The shtick started with Kalarel holding the underpriest by the throat and saying, "You have failed me for the last time, Reginald." Star Wars is so ingrained in my childhood that it didn't occur to me that anyone would not get the reference to Vader's iconic quote. If Dave or Stephen had been there, I'm positive they would have clued in immediately, but the reference was lost on Doug, Nick, and John.

Round after round, Kalarel spat more Vader quotes. I had only planned for the first, but decided to roll with it and improvised the rest. John later told me he realized the reference after a few rounds, but it took me directly quoting "the power of the dark side" before Doug and Nick figured it out.

If I had emulated Vader's voice, would they have clued in sooner? I had decided Kalarel was not worthy of my Vader impersonation and gave him a higher-pitched tone.

That aside, the battle was a disaster from my side of the table. I had to run the monsters on sub-optimal combat tactics to prevent them from killing the party, and even then, I had to go against the module and have Kalarel get sucked into the portal when it closed -- Kalarel was only supposed to get sucked into portal if he died near it. However, when the players closed the portal, Kalarel still had 175 HP left. He would have systematically killed every single PC.

Is that the fault of my players? Not really. They didn't perform optimally during the battle, granted; but I stand by my assessment that this module is just too difficult for an introductory 4E adventure. When Kalarel teleported onto the magic circle, his defenses rocketed up to 24, 24, 21, 24.

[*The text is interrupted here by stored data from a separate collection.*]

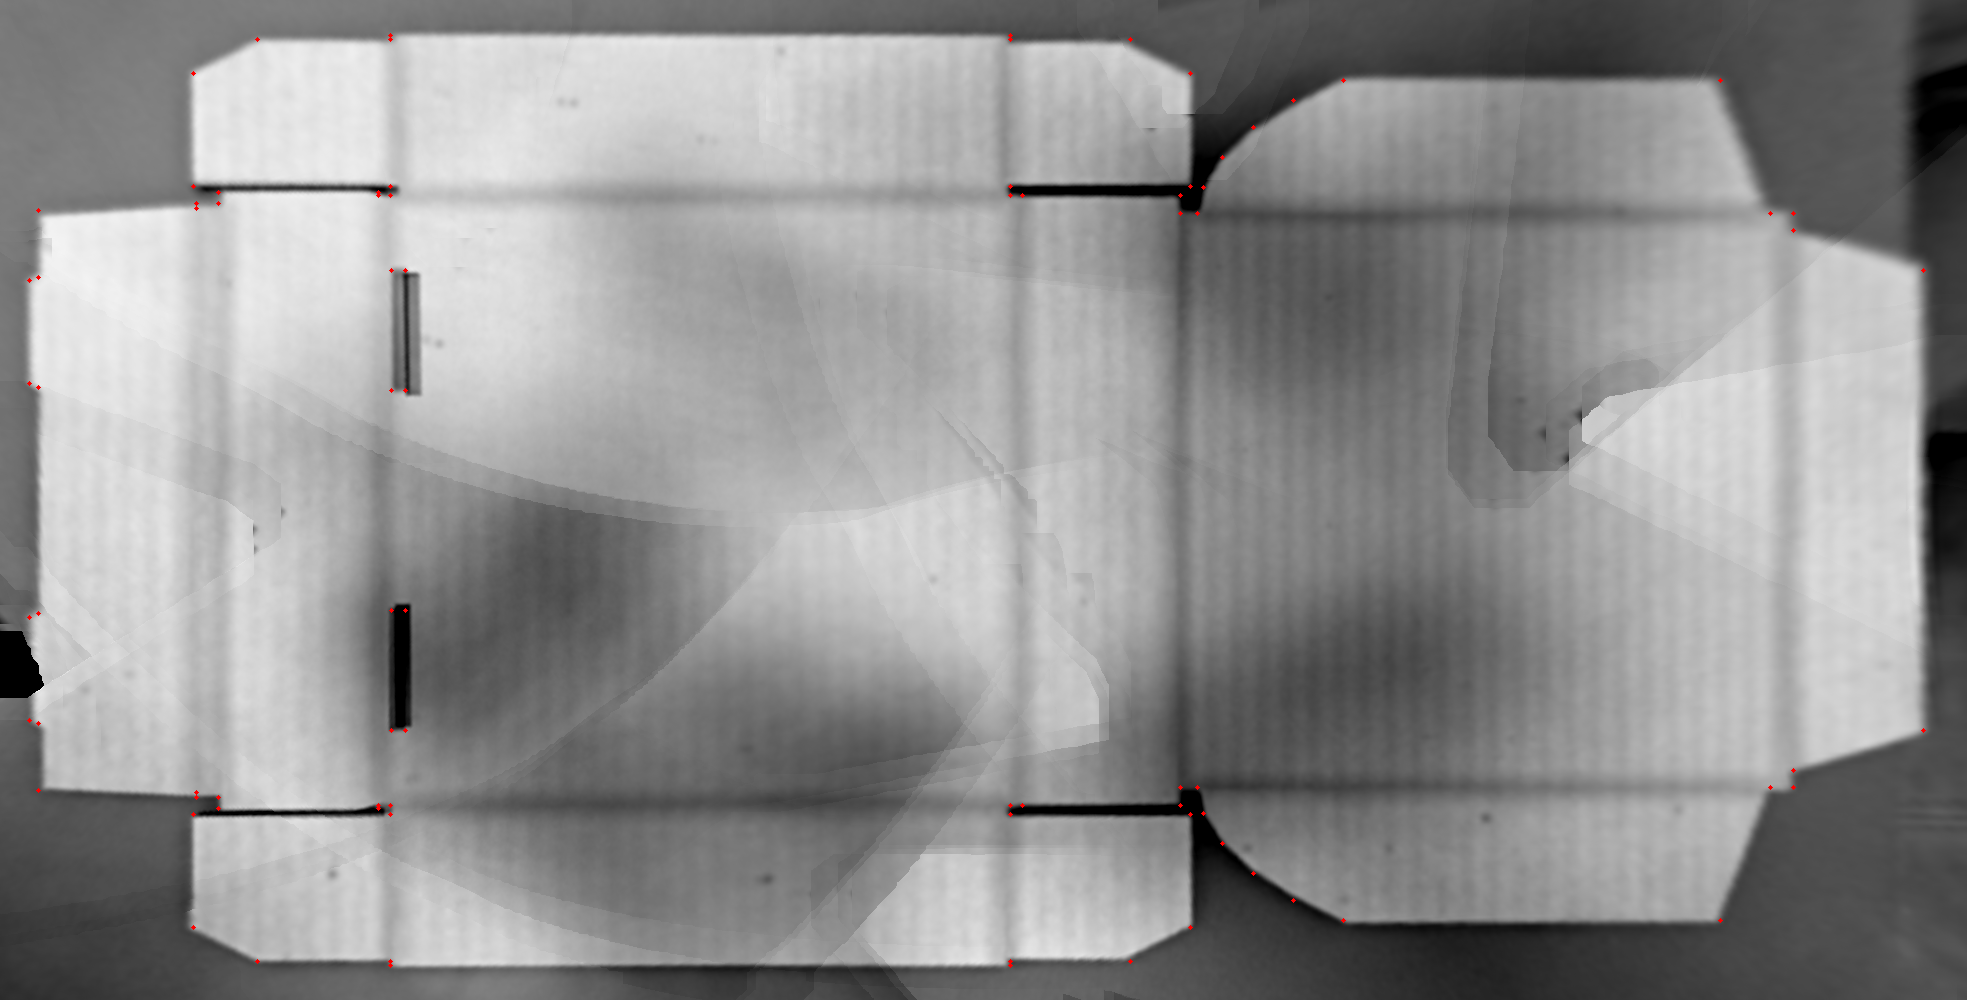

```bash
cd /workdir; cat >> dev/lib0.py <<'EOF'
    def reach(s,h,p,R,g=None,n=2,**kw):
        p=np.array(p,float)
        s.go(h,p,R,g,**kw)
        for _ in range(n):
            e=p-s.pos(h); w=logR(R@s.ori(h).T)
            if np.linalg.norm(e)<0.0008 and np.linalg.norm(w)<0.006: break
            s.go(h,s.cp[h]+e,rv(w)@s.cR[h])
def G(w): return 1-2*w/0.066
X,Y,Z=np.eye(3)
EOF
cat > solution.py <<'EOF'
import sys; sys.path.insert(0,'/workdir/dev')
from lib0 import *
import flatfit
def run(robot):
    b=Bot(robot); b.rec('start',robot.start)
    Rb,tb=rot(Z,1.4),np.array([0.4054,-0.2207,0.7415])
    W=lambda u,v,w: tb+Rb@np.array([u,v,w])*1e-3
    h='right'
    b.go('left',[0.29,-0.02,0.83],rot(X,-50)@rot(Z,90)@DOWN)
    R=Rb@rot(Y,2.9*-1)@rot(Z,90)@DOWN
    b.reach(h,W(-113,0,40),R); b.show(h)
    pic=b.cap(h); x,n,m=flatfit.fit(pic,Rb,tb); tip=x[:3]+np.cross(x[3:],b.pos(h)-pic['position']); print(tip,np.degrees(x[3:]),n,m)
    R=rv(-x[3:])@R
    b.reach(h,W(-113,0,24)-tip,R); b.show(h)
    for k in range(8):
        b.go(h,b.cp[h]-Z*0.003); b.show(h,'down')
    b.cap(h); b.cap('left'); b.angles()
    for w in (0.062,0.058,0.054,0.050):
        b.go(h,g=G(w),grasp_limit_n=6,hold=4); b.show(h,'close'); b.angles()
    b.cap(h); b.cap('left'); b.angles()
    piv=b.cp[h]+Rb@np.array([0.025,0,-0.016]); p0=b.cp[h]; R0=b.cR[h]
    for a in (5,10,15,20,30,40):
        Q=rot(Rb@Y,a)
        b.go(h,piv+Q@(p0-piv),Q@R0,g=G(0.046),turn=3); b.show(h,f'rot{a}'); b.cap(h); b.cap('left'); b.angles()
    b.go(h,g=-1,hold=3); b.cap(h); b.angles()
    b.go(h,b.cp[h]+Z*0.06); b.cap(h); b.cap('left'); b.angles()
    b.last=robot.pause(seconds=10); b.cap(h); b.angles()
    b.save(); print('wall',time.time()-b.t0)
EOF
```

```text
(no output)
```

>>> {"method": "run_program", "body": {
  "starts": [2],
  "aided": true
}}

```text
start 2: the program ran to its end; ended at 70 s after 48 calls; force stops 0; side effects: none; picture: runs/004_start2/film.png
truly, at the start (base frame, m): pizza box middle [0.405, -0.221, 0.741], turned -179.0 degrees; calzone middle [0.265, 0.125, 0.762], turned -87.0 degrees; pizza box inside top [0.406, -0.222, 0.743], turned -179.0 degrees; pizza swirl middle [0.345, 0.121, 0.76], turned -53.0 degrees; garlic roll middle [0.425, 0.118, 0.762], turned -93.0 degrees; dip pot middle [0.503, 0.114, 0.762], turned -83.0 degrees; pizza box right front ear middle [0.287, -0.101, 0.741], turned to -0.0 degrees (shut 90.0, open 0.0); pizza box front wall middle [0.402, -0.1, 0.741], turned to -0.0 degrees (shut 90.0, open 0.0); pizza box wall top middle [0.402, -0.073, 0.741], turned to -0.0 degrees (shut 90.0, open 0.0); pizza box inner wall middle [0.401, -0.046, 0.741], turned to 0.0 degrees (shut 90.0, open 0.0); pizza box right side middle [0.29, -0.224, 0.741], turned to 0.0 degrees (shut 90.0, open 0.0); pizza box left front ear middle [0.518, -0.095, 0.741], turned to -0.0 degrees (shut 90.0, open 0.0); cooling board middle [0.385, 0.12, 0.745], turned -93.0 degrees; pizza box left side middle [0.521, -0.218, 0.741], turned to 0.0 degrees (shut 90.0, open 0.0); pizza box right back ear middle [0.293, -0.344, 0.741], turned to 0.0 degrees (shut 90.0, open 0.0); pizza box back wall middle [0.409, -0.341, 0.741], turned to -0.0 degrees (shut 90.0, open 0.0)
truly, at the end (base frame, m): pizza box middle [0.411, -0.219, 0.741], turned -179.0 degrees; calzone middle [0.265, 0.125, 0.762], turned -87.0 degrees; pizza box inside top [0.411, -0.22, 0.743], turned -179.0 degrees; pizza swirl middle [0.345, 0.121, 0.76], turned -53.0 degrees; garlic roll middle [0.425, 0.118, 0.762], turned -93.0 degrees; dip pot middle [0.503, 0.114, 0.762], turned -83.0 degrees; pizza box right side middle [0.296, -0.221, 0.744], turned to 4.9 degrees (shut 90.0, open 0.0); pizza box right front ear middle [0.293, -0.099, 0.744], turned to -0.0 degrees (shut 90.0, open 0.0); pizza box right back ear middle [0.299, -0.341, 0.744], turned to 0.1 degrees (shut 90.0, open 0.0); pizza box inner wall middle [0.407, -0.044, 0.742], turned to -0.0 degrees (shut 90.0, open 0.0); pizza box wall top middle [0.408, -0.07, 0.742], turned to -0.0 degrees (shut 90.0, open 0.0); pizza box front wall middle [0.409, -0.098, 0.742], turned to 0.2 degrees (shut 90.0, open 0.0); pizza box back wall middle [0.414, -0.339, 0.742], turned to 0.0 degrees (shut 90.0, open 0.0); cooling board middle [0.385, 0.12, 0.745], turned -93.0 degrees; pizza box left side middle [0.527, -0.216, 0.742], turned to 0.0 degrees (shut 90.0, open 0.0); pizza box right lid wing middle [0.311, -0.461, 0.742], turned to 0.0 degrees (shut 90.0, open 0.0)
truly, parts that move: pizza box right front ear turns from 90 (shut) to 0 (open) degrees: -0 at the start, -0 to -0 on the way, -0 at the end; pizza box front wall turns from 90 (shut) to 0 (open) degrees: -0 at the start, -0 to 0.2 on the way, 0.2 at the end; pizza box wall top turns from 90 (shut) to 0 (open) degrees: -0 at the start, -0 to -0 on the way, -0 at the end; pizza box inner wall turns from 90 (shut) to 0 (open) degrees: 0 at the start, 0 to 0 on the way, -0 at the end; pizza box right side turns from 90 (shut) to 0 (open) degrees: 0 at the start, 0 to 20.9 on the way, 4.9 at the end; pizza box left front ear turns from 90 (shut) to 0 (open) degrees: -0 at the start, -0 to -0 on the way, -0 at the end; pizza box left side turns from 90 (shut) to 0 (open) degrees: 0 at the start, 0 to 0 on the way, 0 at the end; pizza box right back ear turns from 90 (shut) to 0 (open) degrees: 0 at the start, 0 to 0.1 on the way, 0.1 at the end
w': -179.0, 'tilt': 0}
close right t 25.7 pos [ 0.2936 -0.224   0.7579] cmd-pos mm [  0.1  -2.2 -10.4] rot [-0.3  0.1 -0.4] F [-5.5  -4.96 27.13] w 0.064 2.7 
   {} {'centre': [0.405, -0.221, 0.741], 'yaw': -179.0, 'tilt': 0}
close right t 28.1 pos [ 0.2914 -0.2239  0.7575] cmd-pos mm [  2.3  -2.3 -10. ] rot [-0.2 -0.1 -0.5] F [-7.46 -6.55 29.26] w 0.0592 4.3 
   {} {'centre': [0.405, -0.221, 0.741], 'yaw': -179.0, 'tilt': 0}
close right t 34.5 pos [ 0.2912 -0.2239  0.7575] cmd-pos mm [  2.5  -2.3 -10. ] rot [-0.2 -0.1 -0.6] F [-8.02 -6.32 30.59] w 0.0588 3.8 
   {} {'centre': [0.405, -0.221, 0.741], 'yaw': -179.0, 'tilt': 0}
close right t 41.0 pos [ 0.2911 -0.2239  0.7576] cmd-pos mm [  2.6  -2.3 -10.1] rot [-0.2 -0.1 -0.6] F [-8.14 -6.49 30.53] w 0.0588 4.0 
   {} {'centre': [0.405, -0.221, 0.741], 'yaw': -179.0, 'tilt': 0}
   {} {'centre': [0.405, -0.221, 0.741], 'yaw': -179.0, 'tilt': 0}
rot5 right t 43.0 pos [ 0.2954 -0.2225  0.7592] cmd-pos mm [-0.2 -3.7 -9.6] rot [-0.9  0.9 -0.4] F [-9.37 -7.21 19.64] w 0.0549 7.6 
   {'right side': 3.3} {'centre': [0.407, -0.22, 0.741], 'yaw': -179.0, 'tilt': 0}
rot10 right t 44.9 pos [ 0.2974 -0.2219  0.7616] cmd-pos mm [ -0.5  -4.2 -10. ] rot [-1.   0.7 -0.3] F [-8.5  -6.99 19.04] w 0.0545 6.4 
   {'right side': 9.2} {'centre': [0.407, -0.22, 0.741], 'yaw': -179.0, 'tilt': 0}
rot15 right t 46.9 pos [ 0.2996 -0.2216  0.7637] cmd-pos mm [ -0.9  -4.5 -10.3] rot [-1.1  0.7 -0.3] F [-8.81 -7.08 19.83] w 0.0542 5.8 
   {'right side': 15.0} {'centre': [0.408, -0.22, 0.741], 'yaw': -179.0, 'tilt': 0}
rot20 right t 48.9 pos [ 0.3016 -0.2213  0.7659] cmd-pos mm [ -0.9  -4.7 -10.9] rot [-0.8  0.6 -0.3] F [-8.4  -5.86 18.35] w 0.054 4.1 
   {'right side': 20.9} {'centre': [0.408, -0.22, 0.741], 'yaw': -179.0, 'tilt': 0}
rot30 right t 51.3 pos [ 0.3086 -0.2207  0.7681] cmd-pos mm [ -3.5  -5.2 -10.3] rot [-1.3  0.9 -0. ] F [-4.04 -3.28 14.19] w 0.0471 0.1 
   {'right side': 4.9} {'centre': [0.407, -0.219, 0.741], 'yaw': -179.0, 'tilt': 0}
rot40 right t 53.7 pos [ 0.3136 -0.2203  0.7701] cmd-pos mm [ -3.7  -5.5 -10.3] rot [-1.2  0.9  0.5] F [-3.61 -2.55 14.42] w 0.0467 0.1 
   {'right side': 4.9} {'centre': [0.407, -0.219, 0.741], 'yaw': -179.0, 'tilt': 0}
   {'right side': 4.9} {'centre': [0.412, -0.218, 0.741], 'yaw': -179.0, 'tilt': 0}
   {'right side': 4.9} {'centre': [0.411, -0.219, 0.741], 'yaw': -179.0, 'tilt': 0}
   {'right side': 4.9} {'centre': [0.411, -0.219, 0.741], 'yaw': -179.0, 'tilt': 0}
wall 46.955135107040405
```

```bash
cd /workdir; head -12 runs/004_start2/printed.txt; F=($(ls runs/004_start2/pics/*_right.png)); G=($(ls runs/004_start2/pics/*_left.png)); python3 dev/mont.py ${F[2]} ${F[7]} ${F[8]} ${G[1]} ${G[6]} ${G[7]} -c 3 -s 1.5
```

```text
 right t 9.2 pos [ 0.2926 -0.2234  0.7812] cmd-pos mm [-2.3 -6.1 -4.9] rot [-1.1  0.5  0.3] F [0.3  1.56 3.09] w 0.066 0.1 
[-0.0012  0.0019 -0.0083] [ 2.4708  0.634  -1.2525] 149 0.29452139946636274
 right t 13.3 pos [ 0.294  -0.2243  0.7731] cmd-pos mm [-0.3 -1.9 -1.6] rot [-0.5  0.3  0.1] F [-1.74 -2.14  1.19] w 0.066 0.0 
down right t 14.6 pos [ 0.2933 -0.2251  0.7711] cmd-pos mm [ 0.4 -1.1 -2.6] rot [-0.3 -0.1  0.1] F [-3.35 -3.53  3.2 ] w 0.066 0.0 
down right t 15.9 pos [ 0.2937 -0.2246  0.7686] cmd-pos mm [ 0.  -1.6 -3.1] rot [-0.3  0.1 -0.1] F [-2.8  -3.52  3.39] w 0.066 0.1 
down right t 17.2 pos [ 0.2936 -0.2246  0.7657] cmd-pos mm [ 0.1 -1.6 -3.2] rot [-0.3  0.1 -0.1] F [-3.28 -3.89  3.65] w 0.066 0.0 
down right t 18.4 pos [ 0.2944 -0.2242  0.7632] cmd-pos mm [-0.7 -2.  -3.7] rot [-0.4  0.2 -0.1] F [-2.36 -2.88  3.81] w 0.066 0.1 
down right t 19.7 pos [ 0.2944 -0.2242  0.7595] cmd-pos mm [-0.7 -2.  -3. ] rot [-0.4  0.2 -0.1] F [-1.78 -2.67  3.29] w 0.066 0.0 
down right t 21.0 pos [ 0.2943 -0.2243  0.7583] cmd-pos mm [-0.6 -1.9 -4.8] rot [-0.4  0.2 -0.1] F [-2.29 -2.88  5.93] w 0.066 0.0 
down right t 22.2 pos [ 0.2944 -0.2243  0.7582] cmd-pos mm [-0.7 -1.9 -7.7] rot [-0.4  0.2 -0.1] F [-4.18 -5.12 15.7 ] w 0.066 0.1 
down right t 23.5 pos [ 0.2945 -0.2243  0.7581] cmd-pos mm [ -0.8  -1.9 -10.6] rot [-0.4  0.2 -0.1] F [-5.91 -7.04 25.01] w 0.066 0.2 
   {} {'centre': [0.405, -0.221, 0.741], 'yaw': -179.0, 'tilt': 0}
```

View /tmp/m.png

When Doug mordantly remarked that he wished he could have killed Kalarel, I had to bite my tongue to avoid saying that there was absolutely no chance of that happening.

Again, a disaster from my side of the screen. But did the players see it that way? Hopefully not. Hopefully they left feeling like they'd survived an epic battle by the skin of their teeth. And at the end of the day, that's what matters.